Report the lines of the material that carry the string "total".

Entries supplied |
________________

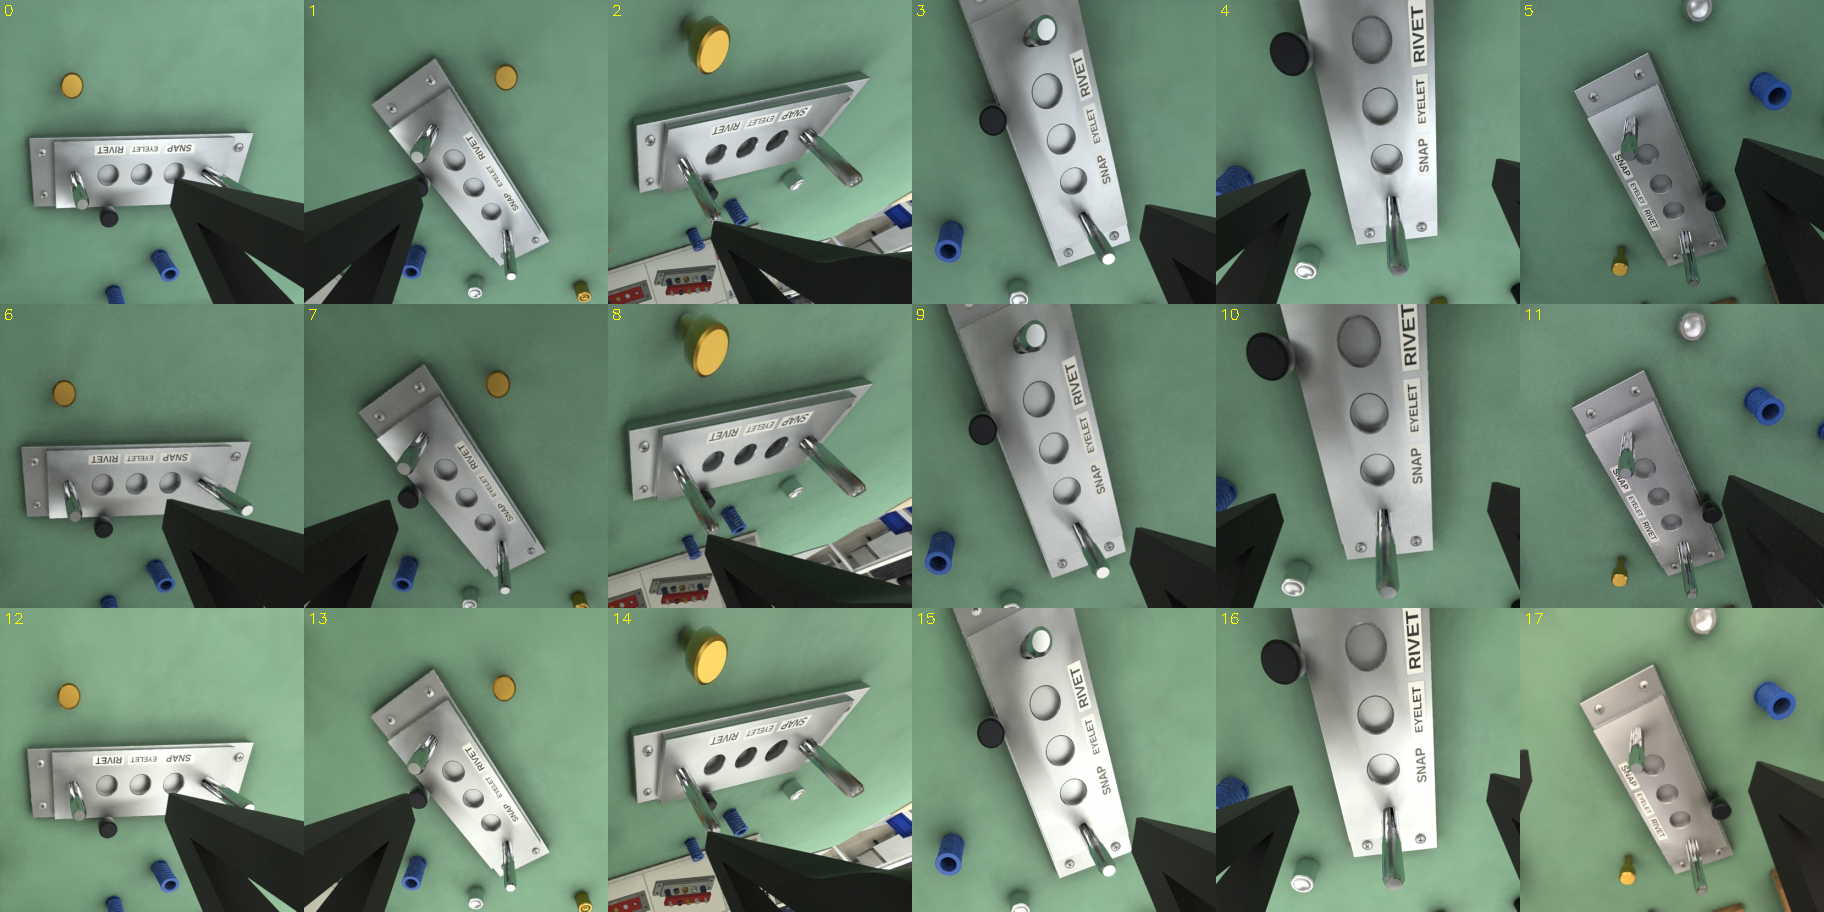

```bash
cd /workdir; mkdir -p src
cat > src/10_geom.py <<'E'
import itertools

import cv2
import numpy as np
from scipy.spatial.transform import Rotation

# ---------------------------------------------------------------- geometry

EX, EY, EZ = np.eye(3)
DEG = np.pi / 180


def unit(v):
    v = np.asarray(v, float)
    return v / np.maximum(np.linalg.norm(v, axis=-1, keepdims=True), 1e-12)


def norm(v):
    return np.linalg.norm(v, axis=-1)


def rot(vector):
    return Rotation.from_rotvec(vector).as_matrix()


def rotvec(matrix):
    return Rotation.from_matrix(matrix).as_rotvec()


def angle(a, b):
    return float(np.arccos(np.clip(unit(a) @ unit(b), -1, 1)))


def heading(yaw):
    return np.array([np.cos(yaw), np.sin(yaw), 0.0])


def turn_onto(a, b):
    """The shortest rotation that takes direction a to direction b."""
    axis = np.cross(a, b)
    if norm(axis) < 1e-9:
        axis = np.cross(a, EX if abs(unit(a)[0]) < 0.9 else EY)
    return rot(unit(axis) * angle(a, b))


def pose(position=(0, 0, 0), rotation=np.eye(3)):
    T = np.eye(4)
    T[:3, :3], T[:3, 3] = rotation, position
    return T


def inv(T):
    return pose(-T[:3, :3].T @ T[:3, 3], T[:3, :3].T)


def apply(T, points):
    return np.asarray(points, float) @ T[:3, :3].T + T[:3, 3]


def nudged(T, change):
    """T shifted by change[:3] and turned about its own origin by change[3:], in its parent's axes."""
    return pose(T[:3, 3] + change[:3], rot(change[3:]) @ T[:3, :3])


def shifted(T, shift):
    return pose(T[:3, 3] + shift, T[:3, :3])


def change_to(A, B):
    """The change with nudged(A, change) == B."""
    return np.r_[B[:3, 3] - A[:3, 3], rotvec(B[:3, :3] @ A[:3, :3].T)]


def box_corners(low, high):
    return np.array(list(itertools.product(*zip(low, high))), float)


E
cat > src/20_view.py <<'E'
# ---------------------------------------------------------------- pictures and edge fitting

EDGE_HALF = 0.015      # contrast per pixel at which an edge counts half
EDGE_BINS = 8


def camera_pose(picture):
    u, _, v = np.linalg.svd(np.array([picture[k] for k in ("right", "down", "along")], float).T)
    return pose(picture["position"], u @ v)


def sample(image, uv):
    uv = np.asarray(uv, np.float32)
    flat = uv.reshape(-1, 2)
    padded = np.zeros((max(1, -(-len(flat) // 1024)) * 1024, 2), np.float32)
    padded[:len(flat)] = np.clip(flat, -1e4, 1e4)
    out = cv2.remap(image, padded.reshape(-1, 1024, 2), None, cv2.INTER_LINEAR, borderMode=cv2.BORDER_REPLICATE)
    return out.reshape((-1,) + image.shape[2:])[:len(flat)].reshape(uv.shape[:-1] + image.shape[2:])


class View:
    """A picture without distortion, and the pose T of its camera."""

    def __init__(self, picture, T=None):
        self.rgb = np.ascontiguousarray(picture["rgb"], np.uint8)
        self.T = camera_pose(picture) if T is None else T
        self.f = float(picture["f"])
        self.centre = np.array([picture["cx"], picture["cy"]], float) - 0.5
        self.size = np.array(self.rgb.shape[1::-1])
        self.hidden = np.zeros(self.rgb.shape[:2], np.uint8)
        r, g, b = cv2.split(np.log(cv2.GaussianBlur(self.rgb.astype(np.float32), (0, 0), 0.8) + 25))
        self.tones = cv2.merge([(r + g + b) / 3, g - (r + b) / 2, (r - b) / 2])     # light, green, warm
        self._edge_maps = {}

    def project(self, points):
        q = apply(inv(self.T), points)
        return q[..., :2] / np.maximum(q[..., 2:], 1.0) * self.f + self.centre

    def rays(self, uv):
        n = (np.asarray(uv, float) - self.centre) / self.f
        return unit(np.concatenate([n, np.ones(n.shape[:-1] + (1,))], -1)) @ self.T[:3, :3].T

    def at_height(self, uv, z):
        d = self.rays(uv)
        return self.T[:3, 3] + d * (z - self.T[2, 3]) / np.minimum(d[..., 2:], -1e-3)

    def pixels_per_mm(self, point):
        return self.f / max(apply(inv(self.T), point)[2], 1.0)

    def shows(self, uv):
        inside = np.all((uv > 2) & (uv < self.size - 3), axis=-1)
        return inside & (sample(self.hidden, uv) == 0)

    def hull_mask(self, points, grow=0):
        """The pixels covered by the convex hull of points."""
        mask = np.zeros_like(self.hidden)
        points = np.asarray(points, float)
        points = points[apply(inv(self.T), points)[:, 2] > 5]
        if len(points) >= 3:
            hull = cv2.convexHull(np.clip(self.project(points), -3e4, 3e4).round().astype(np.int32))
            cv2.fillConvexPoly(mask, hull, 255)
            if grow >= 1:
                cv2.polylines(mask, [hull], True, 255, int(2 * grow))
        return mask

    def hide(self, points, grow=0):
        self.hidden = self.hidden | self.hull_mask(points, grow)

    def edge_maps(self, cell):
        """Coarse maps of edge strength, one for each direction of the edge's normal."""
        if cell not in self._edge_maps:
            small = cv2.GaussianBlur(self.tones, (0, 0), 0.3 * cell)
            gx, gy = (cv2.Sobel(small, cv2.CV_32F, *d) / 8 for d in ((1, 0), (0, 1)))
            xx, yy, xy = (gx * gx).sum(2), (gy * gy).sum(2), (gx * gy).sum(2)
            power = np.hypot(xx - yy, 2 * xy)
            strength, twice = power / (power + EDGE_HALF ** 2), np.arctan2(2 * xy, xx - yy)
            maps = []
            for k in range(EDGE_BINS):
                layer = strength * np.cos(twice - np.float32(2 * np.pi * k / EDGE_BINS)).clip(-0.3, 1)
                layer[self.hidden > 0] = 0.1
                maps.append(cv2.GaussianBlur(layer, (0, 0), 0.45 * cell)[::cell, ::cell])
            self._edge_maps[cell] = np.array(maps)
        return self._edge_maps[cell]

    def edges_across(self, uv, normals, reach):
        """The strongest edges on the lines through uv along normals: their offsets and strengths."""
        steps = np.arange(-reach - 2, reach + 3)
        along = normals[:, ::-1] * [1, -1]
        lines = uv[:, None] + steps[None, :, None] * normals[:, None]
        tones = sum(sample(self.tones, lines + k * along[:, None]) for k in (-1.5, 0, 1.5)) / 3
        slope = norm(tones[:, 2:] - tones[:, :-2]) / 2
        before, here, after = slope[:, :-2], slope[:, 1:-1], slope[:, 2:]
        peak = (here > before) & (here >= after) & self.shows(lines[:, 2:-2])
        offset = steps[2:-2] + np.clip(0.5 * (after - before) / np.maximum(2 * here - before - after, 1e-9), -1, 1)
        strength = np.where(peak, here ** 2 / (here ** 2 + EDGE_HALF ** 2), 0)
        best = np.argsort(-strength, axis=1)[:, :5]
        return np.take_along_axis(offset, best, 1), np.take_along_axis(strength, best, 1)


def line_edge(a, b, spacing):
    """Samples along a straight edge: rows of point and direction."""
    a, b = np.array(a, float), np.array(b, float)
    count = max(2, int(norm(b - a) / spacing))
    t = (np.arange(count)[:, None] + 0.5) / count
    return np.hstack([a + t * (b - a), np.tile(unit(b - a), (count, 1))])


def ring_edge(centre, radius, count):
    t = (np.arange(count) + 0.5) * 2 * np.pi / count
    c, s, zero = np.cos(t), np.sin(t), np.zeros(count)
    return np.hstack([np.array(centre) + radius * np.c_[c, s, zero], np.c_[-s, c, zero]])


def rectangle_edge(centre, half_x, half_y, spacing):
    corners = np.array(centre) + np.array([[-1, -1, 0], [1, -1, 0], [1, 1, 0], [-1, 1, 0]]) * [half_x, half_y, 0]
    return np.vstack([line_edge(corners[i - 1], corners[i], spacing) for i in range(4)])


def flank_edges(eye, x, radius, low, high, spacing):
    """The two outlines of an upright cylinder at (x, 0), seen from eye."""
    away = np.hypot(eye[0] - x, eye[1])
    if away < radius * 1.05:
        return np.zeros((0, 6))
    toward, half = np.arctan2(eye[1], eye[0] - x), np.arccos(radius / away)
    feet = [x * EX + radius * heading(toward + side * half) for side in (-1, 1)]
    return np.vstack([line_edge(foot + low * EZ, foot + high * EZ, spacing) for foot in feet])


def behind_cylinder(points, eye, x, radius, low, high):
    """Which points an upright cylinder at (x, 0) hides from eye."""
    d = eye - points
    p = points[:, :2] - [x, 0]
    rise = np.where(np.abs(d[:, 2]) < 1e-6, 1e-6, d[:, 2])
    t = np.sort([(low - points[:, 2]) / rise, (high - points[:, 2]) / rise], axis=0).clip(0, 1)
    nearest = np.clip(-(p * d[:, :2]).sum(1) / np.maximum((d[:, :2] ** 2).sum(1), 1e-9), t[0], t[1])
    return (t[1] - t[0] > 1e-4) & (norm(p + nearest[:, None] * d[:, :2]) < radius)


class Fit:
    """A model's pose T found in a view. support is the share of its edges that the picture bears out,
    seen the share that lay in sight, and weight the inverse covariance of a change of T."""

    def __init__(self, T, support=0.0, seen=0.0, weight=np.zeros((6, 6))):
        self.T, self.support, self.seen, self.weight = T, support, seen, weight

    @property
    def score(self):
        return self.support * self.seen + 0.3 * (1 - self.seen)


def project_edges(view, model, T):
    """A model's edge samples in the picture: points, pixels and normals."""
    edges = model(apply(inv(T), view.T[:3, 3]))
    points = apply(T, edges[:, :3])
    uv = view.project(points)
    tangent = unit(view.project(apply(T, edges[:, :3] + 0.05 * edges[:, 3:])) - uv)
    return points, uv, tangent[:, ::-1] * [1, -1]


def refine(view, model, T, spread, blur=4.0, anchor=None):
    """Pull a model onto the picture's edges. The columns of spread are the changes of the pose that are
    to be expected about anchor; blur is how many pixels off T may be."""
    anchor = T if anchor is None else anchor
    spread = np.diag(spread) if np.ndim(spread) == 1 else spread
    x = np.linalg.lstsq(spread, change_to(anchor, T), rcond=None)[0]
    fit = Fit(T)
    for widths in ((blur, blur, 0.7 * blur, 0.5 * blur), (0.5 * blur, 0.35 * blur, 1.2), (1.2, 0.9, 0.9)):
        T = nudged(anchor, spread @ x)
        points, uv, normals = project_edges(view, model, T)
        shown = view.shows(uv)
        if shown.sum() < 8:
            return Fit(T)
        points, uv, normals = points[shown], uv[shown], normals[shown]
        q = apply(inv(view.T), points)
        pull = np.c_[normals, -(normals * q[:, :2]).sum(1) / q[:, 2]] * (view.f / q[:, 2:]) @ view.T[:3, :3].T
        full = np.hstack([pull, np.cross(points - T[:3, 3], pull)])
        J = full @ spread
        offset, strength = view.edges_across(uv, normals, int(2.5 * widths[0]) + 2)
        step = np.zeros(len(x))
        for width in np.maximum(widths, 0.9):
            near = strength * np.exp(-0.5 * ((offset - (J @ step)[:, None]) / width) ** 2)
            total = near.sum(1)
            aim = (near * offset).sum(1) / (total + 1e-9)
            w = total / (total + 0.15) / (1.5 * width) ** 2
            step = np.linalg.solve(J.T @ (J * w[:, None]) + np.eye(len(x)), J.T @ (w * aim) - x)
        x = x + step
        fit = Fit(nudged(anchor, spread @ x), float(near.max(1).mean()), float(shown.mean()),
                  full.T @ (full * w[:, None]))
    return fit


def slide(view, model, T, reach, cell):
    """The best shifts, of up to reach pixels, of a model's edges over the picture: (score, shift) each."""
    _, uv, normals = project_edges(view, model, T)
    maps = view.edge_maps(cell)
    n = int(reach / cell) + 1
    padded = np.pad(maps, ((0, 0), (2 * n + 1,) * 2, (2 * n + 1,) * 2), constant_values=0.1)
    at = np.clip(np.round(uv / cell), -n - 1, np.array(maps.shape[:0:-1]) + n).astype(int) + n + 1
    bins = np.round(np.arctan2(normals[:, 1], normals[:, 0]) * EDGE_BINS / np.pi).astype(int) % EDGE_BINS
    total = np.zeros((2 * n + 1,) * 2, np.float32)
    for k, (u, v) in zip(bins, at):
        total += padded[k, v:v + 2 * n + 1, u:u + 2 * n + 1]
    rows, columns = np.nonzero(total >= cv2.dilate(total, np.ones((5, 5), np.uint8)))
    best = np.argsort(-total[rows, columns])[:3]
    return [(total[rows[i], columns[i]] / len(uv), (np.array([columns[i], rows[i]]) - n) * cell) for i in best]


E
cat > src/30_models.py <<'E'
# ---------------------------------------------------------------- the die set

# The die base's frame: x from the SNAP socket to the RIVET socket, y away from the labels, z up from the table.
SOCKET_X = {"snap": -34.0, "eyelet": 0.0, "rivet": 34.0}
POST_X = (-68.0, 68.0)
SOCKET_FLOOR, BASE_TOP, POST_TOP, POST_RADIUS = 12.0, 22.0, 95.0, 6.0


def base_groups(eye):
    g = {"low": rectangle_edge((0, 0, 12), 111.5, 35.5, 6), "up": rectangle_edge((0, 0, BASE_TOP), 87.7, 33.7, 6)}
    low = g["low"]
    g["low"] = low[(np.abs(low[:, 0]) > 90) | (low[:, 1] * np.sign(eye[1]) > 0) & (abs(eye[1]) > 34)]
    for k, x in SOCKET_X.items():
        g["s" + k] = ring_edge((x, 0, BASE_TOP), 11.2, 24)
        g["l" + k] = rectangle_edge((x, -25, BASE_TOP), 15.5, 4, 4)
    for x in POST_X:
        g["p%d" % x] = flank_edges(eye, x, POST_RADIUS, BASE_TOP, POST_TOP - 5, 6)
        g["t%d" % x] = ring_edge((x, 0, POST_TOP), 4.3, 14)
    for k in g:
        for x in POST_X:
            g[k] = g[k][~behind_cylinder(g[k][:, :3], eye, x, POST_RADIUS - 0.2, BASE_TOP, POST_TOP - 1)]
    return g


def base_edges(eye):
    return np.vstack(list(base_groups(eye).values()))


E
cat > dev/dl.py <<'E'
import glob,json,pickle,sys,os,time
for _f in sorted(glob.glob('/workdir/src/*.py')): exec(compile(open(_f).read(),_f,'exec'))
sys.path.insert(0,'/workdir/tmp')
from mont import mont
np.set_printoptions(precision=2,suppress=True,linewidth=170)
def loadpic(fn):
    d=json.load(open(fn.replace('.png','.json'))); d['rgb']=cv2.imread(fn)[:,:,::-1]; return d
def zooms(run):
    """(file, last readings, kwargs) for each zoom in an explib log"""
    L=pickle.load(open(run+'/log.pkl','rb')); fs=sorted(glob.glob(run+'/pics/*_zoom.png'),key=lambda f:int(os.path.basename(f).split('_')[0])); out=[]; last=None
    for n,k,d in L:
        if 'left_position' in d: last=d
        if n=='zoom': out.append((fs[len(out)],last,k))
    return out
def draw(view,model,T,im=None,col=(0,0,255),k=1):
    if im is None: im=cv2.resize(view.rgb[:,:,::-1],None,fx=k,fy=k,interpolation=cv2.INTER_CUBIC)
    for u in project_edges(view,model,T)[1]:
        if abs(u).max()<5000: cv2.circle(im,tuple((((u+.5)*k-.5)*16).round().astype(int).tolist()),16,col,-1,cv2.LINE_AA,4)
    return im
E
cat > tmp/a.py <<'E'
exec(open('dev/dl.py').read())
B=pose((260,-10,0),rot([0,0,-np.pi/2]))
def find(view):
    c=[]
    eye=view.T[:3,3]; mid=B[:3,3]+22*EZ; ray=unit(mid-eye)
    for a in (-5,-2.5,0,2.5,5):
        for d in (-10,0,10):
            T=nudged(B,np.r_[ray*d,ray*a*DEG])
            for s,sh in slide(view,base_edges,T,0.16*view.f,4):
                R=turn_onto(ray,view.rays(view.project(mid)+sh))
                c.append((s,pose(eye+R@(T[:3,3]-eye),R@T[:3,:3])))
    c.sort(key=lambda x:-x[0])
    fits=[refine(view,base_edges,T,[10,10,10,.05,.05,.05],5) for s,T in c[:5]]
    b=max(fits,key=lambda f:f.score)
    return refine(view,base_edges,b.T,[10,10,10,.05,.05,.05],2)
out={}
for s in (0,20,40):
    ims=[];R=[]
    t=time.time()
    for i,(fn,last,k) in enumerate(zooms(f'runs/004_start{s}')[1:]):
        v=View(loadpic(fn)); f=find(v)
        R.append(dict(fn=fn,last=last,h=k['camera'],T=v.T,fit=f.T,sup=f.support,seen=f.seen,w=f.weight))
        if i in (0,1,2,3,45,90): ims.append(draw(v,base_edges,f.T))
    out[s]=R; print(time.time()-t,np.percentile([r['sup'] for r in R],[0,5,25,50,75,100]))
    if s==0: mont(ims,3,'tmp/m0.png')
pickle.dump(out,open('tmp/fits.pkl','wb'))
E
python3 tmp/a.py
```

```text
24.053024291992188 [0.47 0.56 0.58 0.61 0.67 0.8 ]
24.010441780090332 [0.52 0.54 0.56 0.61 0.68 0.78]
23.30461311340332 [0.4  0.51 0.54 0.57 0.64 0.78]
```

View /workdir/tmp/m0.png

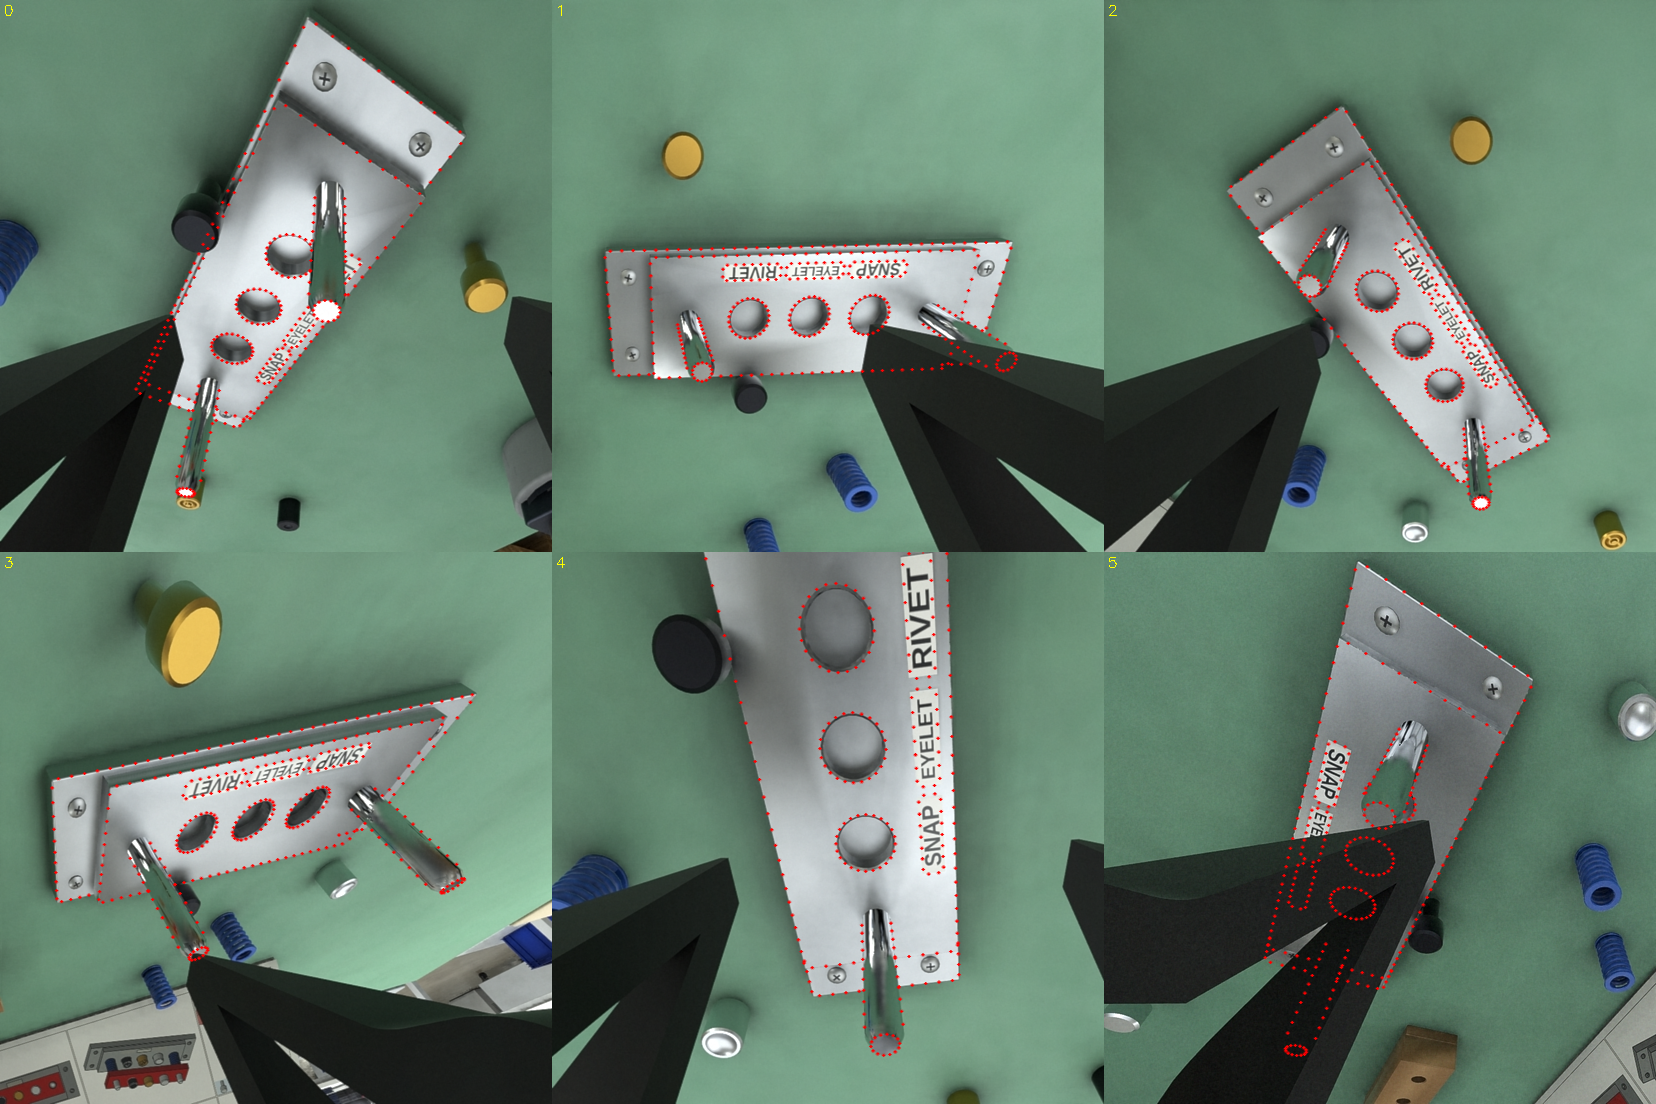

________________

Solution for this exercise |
            total = near.sum(1)
            aim = (near * offset).sum(1) / (total + 1e-9)
            w = total / (total + 0.15) / (1.5 * width) ** 2
    total = np.zeros((2 * n + 1,) * 2, np.float32)
        total += padded[k, v:v + 2 * n + 1, u:u + 2 * n + 1]
    rows, columns = np.nonzero(total >= cv2.dilate(total, np.ones((5, 5), np.uint8)))
    best = np.argsort(-total[rows, columns])[:3]
    return [(total[rows[i], columns[i]] / len(uv), (np.array([columns[i], rows[i]]) - n) * cell) for i in best]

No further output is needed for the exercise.